Sujarwanto menuturkan, regulasi terkait pengendalian dampak perubahan iklim juga bakal diketatkan. Kewajiban menyiapkan ruang terbuka hijau minimal 30 persen di setiap wilayah, misalnya, tak bisa lagi ditawar. ”Ini harus karena hutan itu paru-paru dunia. Penting untuk mengendalikan emisi karbon,” tuturnya.
Komitmen Pemprov Jateng terhadap penanggulangan dampak perubahan iklim juga diwujudkan dalam pengelolaan anggaran. Dari tahun ke tahun, anggaran untuk menangani dampak perubahan iklim disebut Sujarwanto terus meningkat.
Pada tahun ini, misalnya, sebesar 3 persen dari total Anggaran Pendapatan dan Belanja Daerah (APBD) dialokasikan untuk menangani dampak perubahan iklim. Angka ini naik dari kondisi tahun 2019, yakni 2,7 persen.
Untuk mengatasi dampak perubahan iklim, Pemprov Jateng dibantu oleh berbagai pihak, mulai dari pemerintah pusat hingga pihak-pihak eksternal.
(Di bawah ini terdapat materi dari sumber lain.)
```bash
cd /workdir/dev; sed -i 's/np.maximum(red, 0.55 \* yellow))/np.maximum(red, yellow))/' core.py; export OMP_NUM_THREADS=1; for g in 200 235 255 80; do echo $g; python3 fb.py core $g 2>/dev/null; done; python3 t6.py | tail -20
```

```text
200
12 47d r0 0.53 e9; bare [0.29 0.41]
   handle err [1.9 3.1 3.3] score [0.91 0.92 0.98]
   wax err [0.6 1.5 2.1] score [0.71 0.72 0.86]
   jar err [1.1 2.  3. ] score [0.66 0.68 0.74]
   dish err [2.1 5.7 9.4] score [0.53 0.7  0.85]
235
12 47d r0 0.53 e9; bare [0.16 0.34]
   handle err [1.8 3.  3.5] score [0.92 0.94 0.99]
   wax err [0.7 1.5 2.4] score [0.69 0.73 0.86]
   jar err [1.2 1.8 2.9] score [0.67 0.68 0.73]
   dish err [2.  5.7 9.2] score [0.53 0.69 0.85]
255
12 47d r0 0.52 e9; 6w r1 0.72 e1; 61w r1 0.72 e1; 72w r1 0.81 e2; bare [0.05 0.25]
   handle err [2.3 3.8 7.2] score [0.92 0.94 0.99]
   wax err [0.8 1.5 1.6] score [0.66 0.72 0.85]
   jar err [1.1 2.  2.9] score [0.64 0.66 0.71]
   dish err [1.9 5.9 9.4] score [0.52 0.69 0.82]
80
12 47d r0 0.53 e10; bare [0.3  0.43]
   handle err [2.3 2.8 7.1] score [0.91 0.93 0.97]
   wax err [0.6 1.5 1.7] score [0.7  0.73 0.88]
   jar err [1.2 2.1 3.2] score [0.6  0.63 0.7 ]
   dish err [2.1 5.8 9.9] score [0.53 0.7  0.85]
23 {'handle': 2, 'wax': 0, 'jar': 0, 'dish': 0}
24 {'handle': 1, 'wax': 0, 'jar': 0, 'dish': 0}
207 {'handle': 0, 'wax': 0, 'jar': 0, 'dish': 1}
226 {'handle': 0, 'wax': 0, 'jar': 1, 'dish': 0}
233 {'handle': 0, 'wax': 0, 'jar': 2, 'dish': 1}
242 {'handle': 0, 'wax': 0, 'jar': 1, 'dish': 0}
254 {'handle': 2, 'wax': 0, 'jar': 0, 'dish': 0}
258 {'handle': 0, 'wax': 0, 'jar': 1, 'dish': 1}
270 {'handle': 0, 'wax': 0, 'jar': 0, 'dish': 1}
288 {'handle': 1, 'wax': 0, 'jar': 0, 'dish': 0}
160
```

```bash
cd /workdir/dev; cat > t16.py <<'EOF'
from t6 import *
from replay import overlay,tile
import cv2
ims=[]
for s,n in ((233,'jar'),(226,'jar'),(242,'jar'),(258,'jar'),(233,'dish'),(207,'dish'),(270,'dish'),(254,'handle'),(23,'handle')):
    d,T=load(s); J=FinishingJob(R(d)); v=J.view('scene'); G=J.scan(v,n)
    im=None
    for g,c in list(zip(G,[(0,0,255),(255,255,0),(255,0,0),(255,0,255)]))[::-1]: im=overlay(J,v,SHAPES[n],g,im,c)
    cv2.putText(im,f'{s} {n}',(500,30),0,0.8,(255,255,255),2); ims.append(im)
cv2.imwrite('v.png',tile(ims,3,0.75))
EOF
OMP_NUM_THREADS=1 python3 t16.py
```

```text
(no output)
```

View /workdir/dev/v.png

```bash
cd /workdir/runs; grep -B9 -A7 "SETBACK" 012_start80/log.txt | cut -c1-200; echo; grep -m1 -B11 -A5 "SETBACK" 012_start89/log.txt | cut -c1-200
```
Salah satu pihak yang turut membantu adalah Adaptation Fund (AF), lembaga internasional yang menjadi pelopor dalam pendanaan adaptasi perubahan iklim. AF memberikan dana bantuan kepada negara-negara berkembang untuk menjalankan proyek-proyek adaptasi perubahan iklim.
”Kami menyiapkan bantuan sebesar 6 juta dolar AS atau Rp 89.297.700.000 untuk Jateng, khususnya Kota Pekalongan. Tentu bantuan yang kami berikan ini hanya sebagian kecil dari yang dibutuhkan oleh masyarakat. Kami berharap, ke depan pendanaannya bisa ditingkatkan,” kata Manajer AF Mikko Ollikainen.
Uang yang seharusnya dipakai untuk keperluan lain harus digunakan untuk meninggikan rumah supaya tidak terus-terusan tergenang.
Dalam penyaluran bantuan tersebut, AF dibantu oleh Kemitraan. Direktur Eksekutif Kemitraan Laode M Syarif mengatakan, bantuan dari AF akan dialokasikan untuk pembangunan pemecah gelombang di Kota Pekalongan. Hal ini diharapkan bisa memperlambat intrusi air laut.
”Selain itu, kami juga akan membantu menanam mangrove yang diharapkan bisa memperkuat ketahanan pantai. Kemudian, kami juga akan membantu meningkatkan ketahanan pangan masyarakat terdampak melalui program pertanian hidroponik,” kata Laode.